Question

Prove that ${\displaystyle \sqrt{5}}$ is an irrational number. 

Answer 1

Let us assume, to the contrary, that ${\displaystyle \sqrt{5}}$ is irrational.

That is, we can find integers a and b (≠0) such that ${\displaystyle \sqrt{5}=\frac{a}{b}}$.

Suppose a and b have a common factor other than 1, then we can divide by the common factor and assume that a and b are co-prime.

Therefore, b${\displaystyle \sqrt{5}}$ = a.

Squaring on both sides 5b² = a²  ...(1)

The above implies that a² is divisible by 5 and also a is divisible by 5.
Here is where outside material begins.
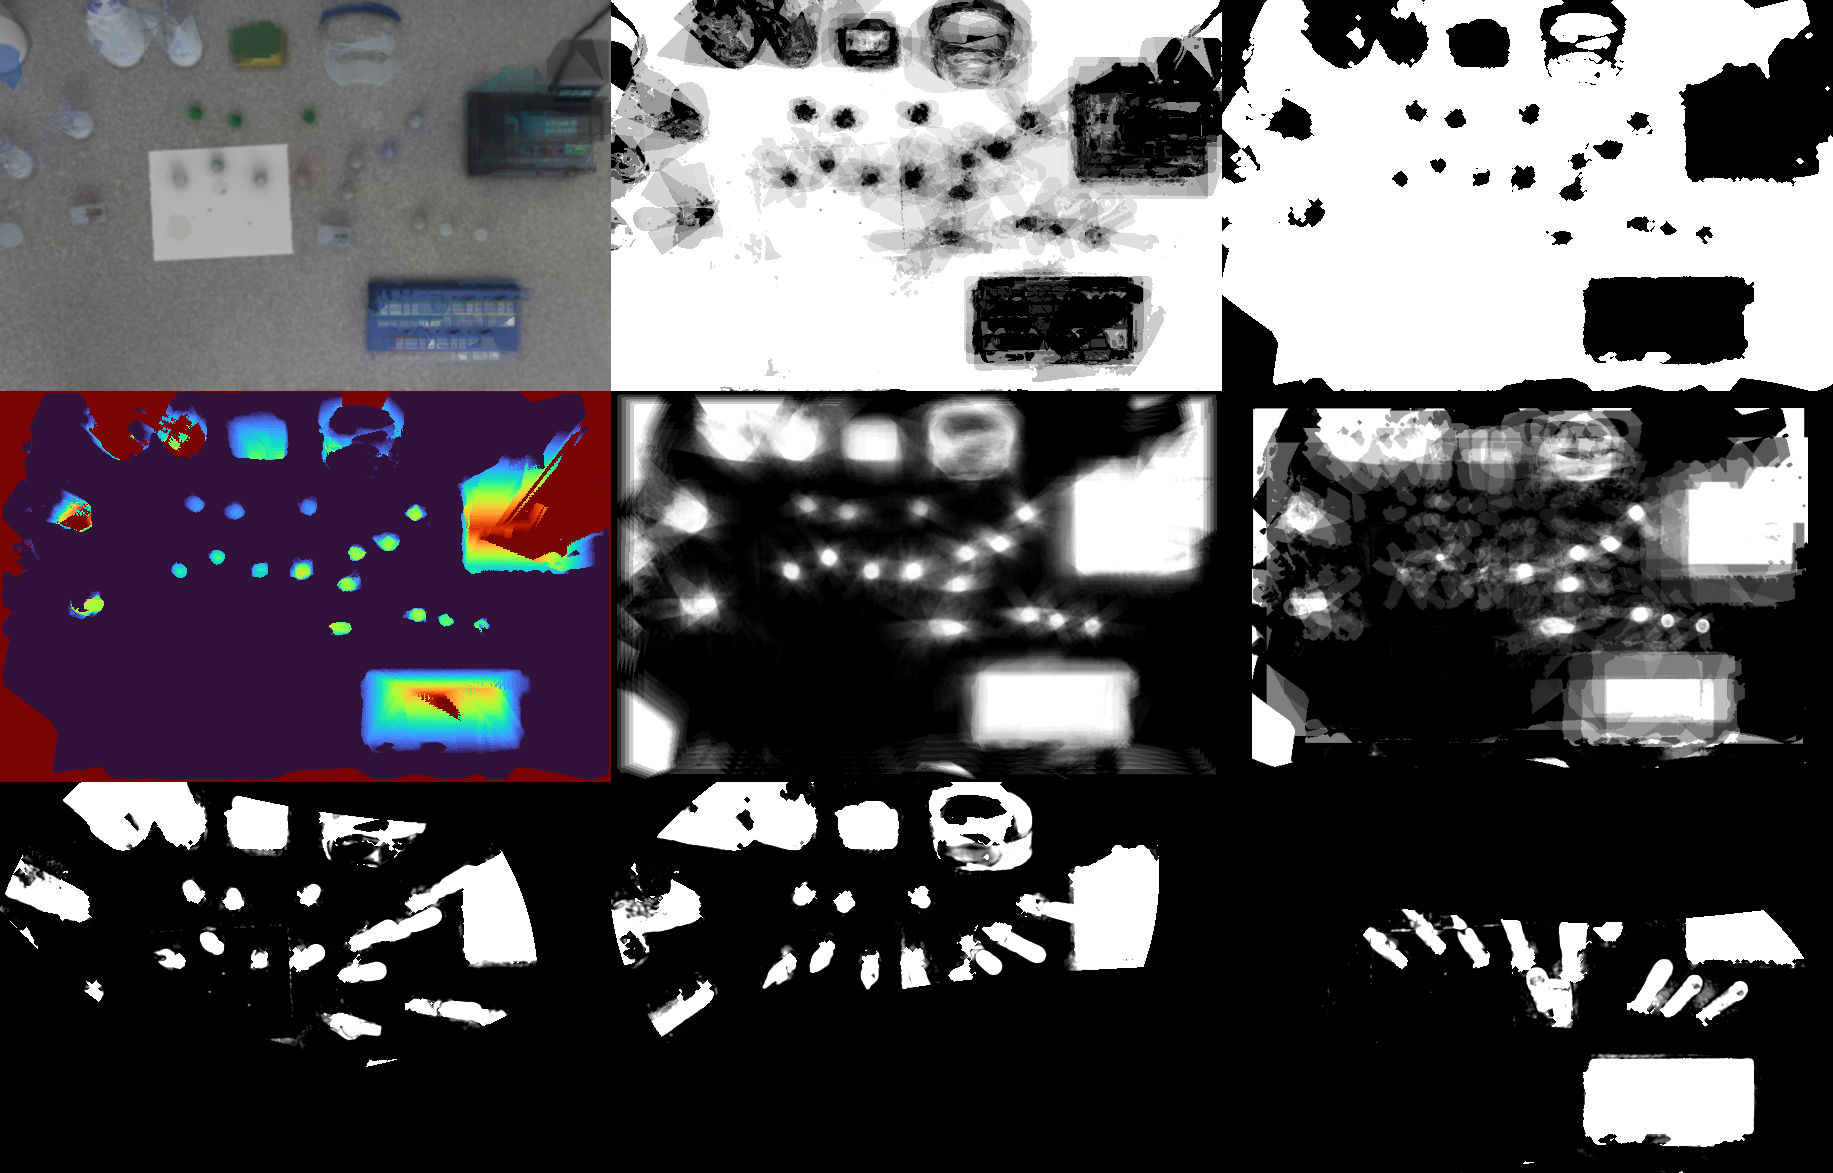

Therefore, we can write that a = 5k for some integer k.

Substituting in (1) 5b² = (5k)²

5b² = 25k² (or) b² = 5k²

⇒ b² is divisible by 5, which means b is also divisible by 5.

Therefore, a and b have 5 as a common factor.

This contradicts the fact that a and b are coprime.

We arrived at the contradictory statement as above since our assumption ${\displaystyle \sqrt{5}}$ is not correct.

Hence, we can conclude that ${\displaystyle \sqrt{5}}$ is an irrational number.

Answer 2

If possible, let ${\displaystyle \sqrt{5}}$ be rational and let its simplest form be ${\displaystyle \frac{p}{q}}$.

Then p and q are integers having no common factor other than 1, and q ≠ 0.

Now ${\displaystyle \sqrt{5}=\frac{p}{q}}$

⇒ 5 = ${\displaystyle \frac{p^2}{q^2}}$    ...[on squaring both sides]

⇒ 5q² = p²     ...(i)

⇒ 5 divides p² ⇒ 5 divides p    ...[∵ 5 is prime and 5 divides p² ⇒ 5 divides p]

Let p = 5R for some integer R.

Putting p = 5R in (i), we get

5q² = 25R²

⇒ q² = 5R²

⇒ 5 divides q²      ...[∵ 5 divides 5R²]

⇒ 5 divides q        ...[∵ 5 divides q]

Thus, p and q share a common factor of 5. However, this contradicts the fact that p and q share no common component other than 1. Hence, ${\displaystyle \sqrt{5}}$ is irrational.